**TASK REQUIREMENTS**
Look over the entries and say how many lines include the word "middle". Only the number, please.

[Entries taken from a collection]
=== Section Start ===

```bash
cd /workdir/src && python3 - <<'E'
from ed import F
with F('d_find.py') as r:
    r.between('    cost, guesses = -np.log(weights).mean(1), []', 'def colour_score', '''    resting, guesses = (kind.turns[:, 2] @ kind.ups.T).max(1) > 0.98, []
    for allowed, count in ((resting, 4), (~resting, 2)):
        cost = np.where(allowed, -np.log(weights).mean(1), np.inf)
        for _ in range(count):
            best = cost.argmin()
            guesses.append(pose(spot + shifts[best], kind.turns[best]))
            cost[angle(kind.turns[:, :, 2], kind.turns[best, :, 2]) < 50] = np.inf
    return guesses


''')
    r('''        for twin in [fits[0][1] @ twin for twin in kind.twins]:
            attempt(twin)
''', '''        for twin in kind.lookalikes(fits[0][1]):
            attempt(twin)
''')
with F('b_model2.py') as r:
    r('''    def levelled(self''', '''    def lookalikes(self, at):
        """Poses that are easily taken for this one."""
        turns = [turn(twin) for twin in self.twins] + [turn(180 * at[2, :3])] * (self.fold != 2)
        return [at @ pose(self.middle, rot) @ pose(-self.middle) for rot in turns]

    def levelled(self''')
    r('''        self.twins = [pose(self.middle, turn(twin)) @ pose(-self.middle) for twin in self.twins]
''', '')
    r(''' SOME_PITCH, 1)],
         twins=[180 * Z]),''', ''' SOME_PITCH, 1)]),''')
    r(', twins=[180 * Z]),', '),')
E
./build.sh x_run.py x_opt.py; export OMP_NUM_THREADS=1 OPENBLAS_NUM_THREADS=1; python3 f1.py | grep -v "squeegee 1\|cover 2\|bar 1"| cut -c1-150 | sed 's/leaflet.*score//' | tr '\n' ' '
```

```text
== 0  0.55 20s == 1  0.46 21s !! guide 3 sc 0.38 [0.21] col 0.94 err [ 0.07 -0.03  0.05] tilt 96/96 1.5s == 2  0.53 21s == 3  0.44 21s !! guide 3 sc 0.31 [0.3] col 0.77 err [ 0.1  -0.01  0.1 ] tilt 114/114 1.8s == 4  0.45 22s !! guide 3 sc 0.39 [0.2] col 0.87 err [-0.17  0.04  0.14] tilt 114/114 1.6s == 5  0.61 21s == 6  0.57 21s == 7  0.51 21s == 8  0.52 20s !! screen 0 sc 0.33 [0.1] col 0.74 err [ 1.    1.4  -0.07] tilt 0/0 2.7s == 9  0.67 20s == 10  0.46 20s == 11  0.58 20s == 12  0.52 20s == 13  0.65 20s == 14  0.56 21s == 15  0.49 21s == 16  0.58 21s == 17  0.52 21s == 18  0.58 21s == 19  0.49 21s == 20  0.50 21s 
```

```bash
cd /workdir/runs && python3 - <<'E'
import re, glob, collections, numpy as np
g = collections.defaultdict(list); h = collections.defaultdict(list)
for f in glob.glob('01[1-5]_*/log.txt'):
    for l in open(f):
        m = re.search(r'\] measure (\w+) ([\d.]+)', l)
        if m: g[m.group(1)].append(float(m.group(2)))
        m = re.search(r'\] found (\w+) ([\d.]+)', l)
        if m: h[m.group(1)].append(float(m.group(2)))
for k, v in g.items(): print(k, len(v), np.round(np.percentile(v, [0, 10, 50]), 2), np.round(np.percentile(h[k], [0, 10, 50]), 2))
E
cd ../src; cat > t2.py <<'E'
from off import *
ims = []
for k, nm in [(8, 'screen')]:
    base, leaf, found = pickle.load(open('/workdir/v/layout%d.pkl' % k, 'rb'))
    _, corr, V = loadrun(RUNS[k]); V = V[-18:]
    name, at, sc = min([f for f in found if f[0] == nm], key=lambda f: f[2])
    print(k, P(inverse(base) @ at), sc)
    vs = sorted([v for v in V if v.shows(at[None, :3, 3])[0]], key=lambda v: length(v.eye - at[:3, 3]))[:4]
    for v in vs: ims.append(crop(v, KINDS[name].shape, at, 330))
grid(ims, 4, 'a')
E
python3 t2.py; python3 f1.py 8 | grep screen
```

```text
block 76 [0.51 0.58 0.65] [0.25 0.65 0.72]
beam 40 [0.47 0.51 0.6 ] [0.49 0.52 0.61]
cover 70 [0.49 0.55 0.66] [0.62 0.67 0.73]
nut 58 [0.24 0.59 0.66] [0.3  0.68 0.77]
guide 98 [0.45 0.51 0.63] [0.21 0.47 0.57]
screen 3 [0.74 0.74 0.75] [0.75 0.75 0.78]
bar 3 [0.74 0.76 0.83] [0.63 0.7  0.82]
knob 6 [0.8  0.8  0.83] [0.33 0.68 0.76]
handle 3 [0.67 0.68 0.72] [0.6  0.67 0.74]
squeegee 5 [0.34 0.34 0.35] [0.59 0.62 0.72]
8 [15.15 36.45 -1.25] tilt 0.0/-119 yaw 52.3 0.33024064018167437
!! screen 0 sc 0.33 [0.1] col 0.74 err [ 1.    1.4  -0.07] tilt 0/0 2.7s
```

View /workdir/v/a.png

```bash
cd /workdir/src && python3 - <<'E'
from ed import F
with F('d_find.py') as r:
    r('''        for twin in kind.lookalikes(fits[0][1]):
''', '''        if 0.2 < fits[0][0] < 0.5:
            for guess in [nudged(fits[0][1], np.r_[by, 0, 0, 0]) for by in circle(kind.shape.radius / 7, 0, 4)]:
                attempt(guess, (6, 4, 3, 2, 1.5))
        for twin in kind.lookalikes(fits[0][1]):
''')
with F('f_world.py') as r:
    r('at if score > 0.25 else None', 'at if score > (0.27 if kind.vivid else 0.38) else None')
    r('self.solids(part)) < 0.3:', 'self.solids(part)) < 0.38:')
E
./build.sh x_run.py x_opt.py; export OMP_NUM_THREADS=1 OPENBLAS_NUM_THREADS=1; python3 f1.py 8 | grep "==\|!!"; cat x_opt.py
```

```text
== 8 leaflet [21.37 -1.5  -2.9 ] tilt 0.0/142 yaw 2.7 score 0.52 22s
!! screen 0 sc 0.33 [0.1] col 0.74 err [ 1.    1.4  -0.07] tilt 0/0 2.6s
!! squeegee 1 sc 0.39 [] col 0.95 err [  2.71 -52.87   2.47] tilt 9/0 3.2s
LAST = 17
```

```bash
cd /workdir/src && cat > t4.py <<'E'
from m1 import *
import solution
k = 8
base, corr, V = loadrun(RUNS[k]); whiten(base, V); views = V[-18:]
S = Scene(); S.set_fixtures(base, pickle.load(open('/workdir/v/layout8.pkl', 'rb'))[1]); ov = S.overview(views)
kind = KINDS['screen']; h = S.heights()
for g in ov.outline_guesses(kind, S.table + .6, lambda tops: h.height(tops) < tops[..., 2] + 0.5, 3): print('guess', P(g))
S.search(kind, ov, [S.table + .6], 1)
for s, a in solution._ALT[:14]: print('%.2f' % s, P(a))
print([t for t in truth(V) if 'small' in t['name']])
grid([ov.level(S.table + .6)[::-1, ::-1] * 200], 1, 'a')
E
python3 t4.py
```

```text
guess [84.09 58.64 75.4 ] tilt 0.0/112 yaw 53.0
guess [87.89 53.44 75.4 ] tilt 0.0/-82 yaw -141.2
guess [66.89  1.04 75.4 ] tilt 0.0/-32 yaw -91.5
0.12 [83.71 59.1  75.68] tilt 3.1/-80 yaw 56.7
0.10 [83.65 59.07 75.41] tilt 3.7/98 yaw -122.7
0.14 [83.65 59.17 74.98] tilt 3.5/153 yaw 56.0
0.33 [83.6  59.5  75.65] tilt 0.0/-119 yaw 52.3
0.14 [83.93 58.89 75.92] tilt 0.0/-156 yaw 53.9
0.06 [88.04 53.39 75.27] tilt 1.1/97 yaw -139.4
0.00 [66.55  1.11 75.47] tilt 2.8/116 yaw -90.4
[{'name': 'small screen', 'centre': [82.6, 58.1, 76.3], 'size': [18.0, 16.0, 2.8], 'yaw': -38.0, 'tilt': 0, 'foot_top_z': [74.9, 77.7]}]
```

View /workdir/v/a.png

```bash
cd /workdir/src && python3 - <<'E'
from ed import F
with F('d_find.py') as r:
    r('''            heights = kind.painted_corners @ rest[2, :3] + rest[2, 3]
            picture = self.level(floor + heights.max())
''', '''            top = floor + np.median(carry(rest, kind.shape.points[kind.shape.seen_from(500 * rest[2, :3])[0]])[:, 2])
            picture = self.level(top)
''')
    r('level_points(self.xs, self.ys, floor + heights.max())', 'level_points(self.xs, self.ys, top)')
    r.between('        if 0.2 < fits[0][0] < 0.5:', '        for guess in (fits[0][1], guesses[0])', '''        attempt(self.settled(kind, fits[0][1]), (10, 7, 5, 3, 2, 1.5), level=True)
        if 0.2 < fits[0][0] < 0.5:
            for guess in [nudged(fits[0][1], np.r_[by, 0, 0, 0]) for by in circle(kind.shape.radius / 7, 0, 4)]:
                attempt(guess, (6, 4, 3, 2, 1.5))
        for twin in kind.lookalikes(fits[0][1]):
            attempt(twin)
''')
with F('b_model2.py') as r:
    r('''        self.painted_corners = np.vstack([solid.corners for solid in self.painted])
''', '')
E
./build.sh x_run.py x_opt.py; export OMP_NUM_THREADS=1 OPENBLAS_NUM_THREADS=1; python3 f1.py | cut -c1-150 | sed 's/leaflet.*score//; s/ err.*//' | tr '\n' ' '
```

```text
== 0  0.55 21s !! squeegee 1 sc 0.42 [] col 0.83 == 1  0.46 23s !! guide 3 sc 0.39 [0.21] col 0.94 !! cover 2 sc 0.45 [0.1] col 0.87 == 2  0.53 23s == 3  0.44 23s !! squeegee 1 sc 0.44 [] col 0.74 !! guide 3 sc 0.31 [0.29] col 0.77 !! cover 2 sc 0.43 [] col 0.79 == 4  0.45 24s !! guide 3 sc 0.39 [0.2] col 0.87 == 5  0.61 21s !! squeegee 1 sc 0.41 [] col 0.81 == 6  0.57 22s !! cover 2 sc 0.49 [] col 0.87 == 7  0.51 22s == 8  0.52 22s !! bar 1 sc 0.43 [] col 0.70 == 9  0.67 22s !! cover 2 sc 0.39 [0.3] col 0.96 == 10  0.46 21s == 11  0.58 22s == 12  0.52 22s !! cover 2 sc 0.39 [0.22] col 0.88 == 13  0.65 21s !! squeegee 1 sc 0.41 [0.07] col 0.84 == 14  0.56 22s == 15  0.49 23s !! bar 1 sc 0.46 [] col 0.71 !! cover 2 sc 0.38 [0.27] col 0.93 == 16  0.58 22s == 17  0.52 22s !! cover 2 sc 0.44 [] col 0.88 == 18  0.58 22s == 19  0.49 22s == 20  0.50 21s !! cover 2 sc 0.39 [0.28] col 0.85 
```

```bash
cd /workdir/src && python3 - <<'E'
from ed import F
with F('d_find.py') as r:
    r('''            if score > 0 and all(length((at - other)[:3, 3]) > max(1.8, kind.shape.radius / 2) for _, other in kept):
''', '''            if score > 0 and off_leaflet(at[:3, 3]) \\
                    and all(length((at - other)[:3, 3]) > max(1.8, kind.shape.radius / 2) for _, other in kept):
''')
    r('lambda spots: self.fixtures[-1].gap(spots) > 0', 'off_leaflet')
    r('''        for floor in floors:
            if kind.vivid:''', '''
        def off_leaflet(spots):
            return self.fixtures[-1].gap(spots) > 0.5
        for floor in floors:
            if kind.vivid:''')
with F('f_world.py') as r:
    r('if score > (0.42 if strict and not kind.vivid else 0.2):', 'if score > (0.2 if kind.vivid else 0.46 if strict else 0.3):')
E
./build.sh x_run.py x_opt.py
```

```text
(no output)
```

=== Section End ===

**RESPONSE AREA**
2